Unlike Dylan Raiola at Nebraska, Underwood, who is rumored to have an eight-figure NIL deal, is not a mortal lock to start this year at Michigan. The team brought in longtime starter Mikey Keene from Fresno State and retained 2024 starter Davis Warren, as well.
Warren, of course, led an 8-5 team that had just about every component necessary for a College Football Playoff squad except a quarterback. (Michigan’s schedule, which included four CFP teams, was rugged, too.) That UM rallied late in the year to stun rival Ohio State, and later Alabama in the ReliaQuest Bowl, was a testament to Michigan’s culture — not its playmaking at QB.

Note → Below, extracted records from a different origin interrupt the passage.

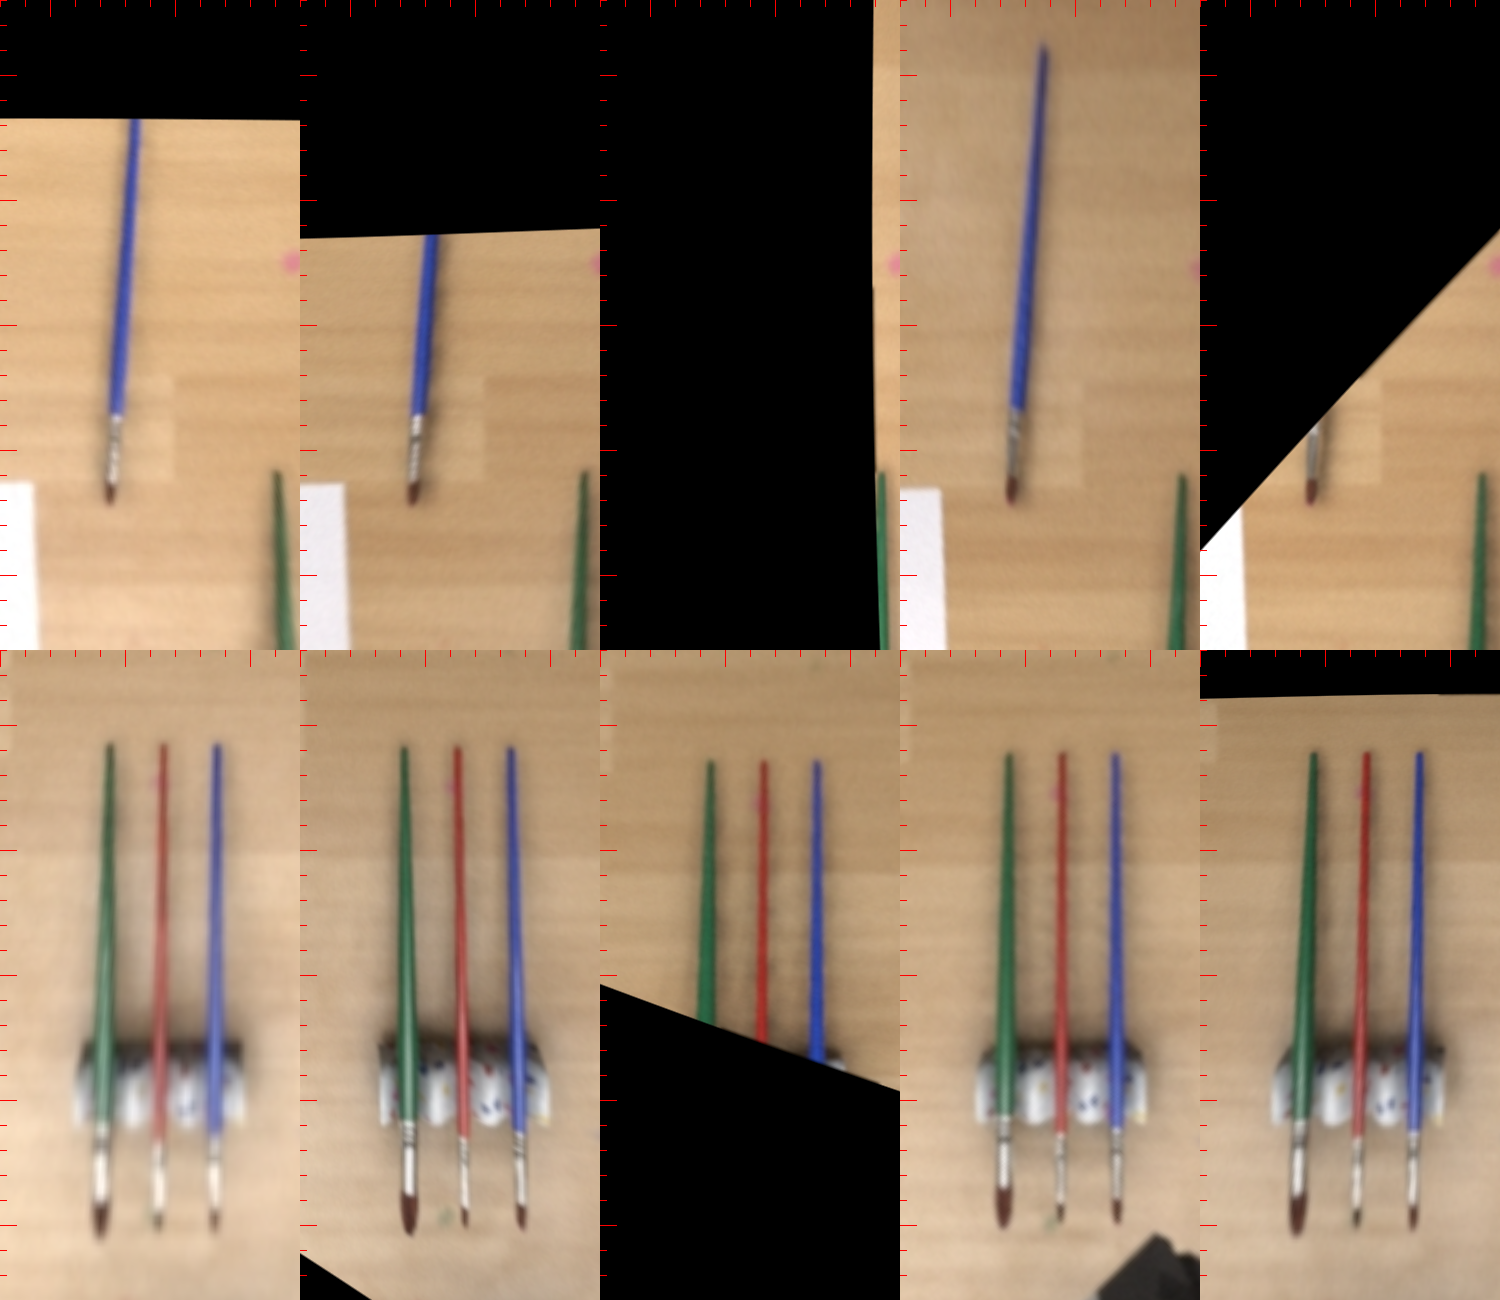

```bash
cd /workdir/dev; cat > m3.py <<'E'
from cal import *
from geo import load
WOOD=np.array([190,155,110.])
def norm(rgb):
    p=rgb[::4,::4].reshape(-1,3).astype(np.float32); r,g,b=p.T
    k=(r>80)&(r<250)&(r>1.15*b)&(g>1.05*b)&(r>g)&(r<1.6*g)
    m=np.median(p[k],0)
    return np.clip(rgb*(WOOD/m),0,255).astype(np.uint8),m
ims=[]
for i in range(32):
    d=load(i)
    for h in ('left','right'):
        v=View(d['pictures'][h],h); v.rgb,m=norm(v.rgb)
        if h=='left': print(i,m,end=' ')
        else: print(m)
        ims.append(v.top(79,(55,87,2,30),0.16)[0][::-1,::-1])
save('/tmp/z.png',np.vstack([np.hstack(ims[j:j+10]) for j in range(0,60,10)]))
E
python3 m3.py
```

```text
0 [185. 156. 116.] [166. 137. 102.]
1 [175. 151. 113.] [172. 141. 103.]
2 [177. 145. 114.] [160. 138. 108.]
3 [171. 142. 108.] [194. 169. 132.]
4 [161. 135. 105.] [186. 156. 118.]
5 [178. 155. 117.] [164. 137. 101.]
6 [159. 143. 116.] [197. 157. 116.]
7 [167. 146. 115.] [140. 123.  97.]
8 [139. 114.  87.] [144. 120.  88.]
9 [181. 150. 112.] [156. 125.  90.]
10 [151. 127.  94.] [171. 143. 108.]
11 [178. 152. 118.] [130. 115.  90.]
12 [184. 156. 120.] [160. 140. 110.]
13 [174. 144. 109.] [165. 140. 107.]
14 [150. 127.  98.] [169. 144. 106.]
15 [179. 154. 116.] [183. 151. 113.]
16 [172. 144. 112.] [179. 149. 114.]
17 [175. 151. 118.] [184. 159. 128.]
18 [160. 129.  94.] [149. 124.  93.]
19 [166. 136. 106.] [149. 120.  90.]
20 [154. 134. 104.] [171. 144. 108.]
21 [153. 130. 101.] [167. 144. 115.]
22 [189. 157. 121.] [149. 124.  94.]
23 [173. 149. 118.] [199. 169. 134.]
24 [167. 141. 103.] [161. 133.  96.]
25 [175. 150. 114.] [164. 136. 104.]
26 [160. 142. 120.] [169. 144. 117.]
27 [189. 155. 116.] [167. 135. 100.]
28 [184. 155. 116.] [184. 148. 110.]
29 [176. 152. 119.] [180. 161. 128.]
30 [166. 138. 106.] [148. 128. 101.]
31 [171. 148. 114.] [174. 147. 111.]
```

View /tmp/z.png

Michigan threw for fewer yards per game — 129 — than any Division I team not representing a service academy. And UM’s yards per attempt ranked 133rd out of 134 teams. The Wolverines loaded up with power sets — tight ends and backs — to make three straight College Football Playoff appearances in 2021, 2022 and 2023, but that style, paired with overmatched quarterbacks, produced 22 points and 286 yards per game in 2024.
Hence, the push to get Underwood, and the need to hire a new offensive coordinator, since Kirk Campbell, the last guy, was a Harbaugh disciple who’s now with his mentor at the Chargers.
Moore hired Chip Lindsey, the former Auburn and North Carolina offensive coordinator, to infuse a spread-style attack for the Wolverines.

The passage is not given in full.